Если бы она взяла водку, я бы к ней подошла. Но она взяла вино, полусладкое. И на этом все кончилось. Полусладкое — другой жанр. Нет, не сейчас, не в том дело — вообще. Полусладкое я бы по собственной инициативе пить никогда не стала. И закончим на этом, эксперимент провалился.
Дома я все-таки попыталась позвонить Светке. Вдруг она не уехала в свой Берлин, вдруг задержалась, вернулась? Тридцать секунд международного роуминга — она меня простит. «Свет, это я. Ты в Берлине?» — «Да. Что случилось?» Светка всегда прежде всего спрашивает: «Что случилось?» Атомная война, пожар, болезни, изнасилования, голодная смерть — от чего бежать спасать. Вот сейчас как раз пригодилась бы эта ее всегдашняя готовность спасать — но Берлин слишком далеко. «Ничего не случилось, все в порядке, я просто проверить хотела. Все, пока». — «Погоди, правда все в порядке?» — «Правда, правда, не трать деньги». — «Я тебе позвоню завтра, обязательно!» — «Да не надо, не надо, все хорошо. Все, отбой». И даже не спросила, как там она-то сама, все ли у нее… Я свинья.
Выпила немного водки, зажевала оливками, попыталась еще покурить — не лезет, недаром я все-таки не курю — послушала радио, приняла две таблетки чего-то снотворного, случайно завалявшегося — знаю, что с водкой плохо, но что поделать, так уснуть не получится, а напиваться я уже не хочу — и легла спать.

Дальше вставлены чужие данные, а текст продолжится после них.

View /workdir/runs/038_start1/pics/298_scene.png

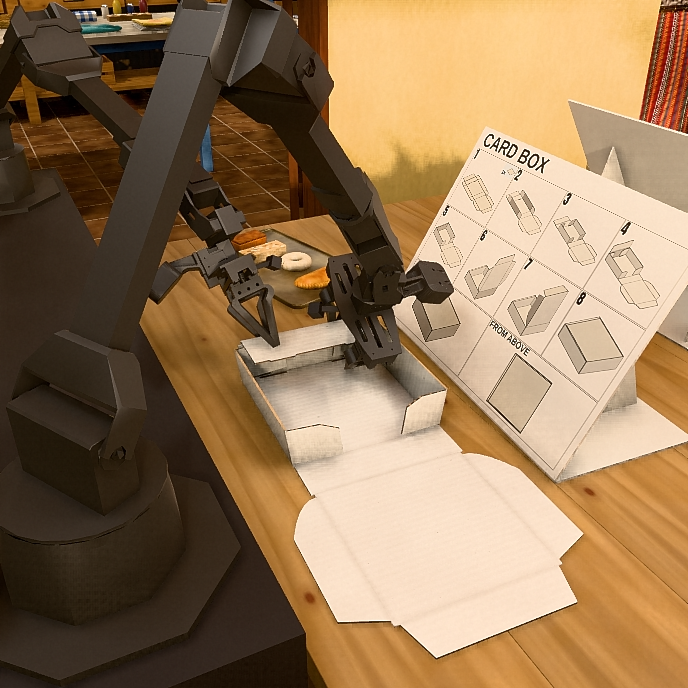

А утром заставила себя сделать недоделанную уборку, вымыла ванную, туалет, плиту, холодильник, вынесла мусор, все перетрясла и отправилась все-таки гулять. Холодно было, мороз, ветер, даром что конец февраля — но поняла, что если дома останусь, чашки, может, бить и не буду, а вот дверь в кухню, например, совершенно свободно головой пробью. И пошла, дрожа, в самое неподходящее место — на Болотную площадь, к «Ударнику» — откуда ни идти, все через мост.
В парке Репина все ветром выметено, даже снега нет, и ни одной лавочки, на мостике ступени обледенели, под мостиком скамьи каменные, в лед бутылки вмерзли, вороны бродят, каркают, жрать хотят, в переулке перед Третьяковкой как в трубе свищет, в литераторском доме на углу, где Маргарита стекла била, в подворотне подростки курят что-то подозрительное, мусорные баки зияют, компьютерный клуб кажет открытую черную пасть своего подвала — пусто, холодно, хорошо, что еще не темнеет, все-таки весна скоро.